AF3IRM Calls for Peaceful Resolution in Hong Kong

NATIONAL–  AF3IRM views with great concern the tear-gassing and pepper-spraying of Hong Kong student and resident protesters. The state’s use of these methods is unacceptable – the people should be allowed to bring their messages of discontent to the streets, especially in the face of state-sanctioned oppression. The use of tear gas and pepper spray, whether in Hong Kong or here in the United States in Ferguson where they continue to seek justice for Mike Brown, only speaks to how widespread the use of violence to police and control has become. As transnational feminists, AF3IRM condemns these practices and the militarization of our communities around the world.

Those in Hong Kong demonstrate in the face of the central Beijing government’s refusal to allow, without interference, civilian nominations for the 2017 chief executive elections in the island. Instead of free elections, the government requires that the candidates be subject to the approval of a small committee of its allied elites.

This provision is at odds with a 1972 bold statement by the leaders of the People’s Republic of China, a statement enshrined in the Joint Communique issued with arch-imperialist USA, to wit:  “China will never be a superpower and it opposes hegemony and power politics of any kind.”  At the time the People’s Republic insisted on the inclusion of this statement in the 1972 Shanghai Communique, people all over the world saluted its intent and promise.

The result of broken promises, supposedly equally enshrined in the “one country, two systems” declaration during the 1997 turn-over of Hong Kong from Britain, can be gleaned from the minuscule voter participation in Hong Kong elections.  Despite having 5 million eligible voters and 3.2 million registered voters, only about a million participate in the choosing of Hong Kong’s leadership.

The wide-ranging anti-corruption campaign within the People’s Republic should have hammered home the lesson by now: that a hierarchy of privilege and control works against socialist/communist ethics, that it ends up with the same capitalist private expropriation of surplus value even as the means of production are socially owned.   It creates a huge bureaucracy of expropriators of the people’s patrimony.

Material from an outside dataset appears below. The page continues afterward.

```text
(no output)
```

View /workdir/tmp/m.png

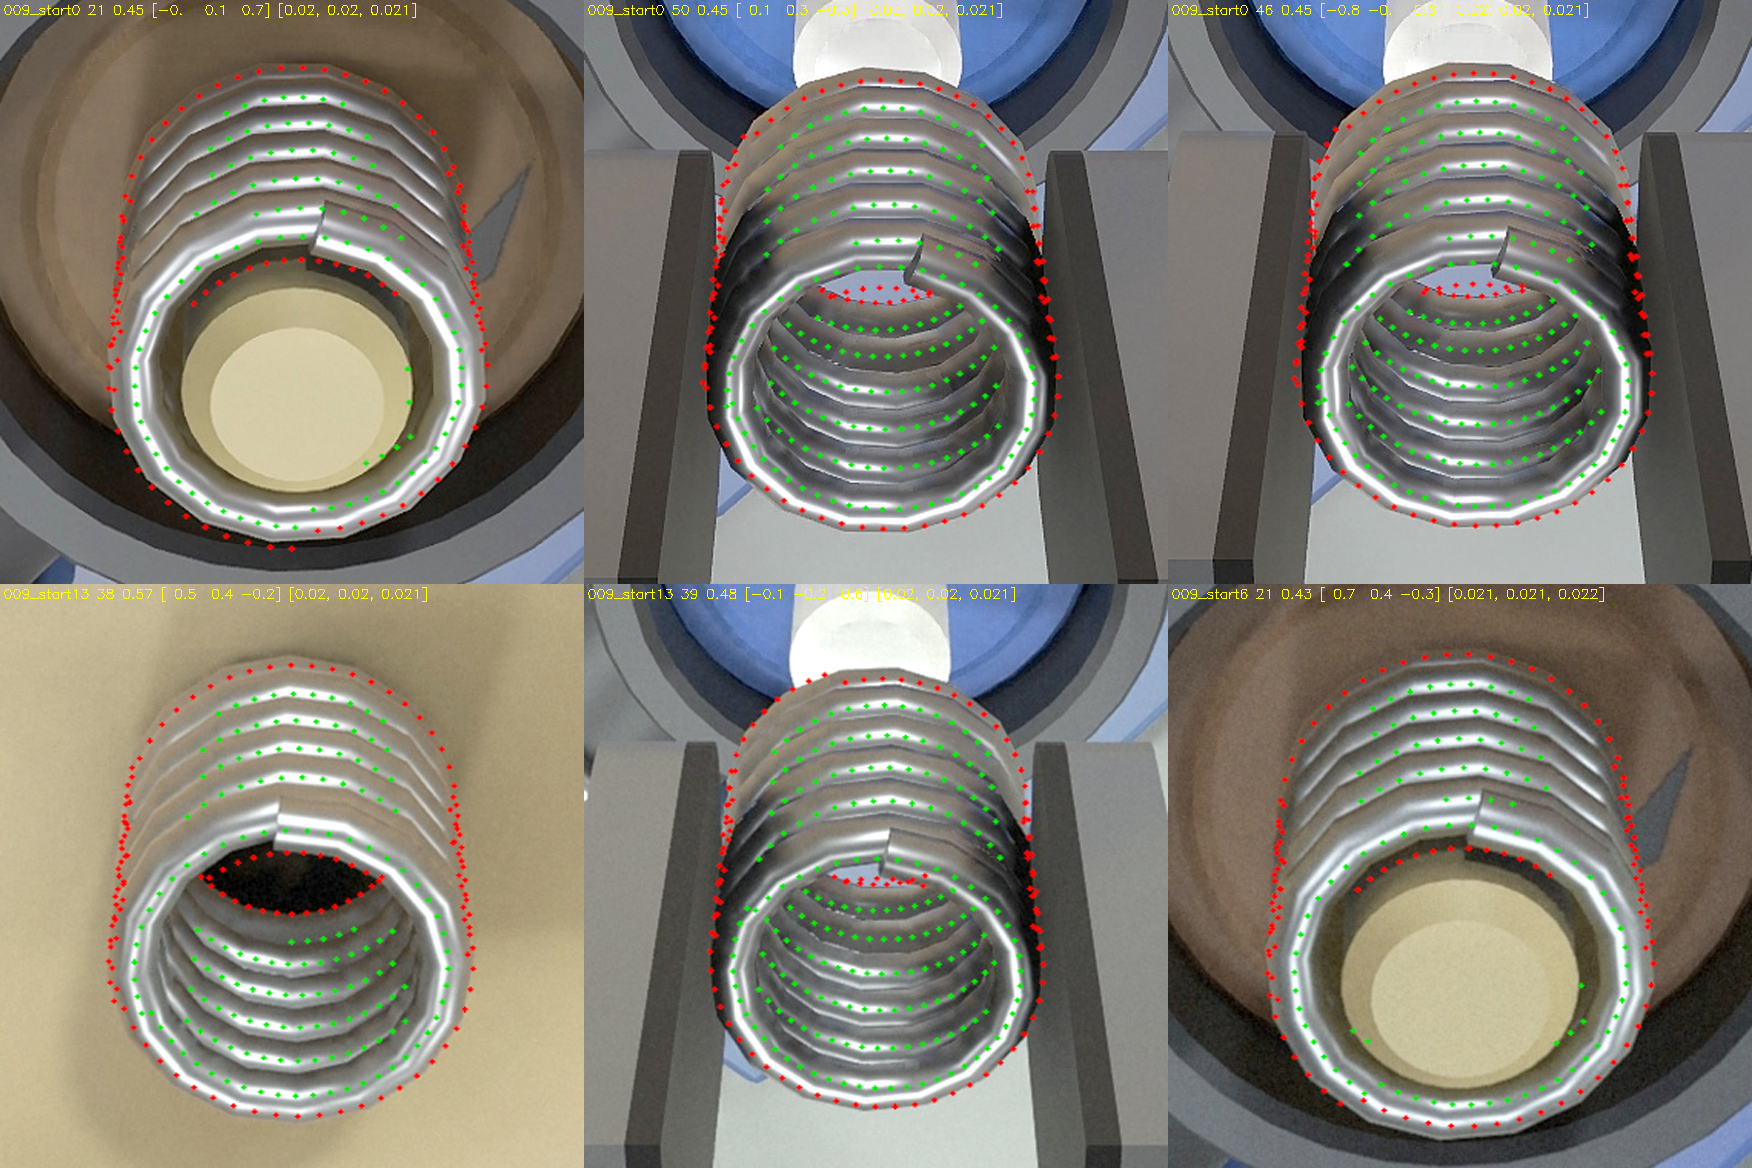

AF3IRM also knows that the majority of Hong Kong’s population is comprised of women and especially recognizes the steady flow of female migrants, mostly from Indonesia and the Philippines, who work there. Foreign domestic workers, such as housekeepers, lack even the ability to vote as they are specifically excluded from eligibility for permanent residency by Hong Kong law. This clearly speaks to the exploitation of their labor – as they are subject to abuse and wage theft, but are effectively left without the means or power to advocate for themselves within the political systems. The rights and issues of these more than 300,000 women domestic workers should not be ignored;  Hong Kong protestors cannot demand “universal suffrage” and leave a sizeable segment of the population outside the pale of democracy.  They cannot ask for support and solidarity outside Hong Kong while not providing support and solidarity with the disenfranchised in their midst.

We in AF3IRM hope that Beijing listens to the masses gathered in the streets of Hong Kong and take to heart and mind another declaration from the Shanghai Communique:  “Countries want independence, nations want liberation and the people want revolution.”

What kind of a revolution too often depends on State response to grievances aired by its constituency. As we have seen in Ferguson, in Tehran, in Cairo, the use of tear gas, pepper spray and batons on civilians is not the way. The added levels of censorship the government is inflicting on news and social media outlets will not stand. We salute the people who have chosen to stand up and speak out, especially the students who lead the way against this state-sanctioned oppression. This is not civil disobedience or an “illegal gathering” – this is people continuing to rise up the world over.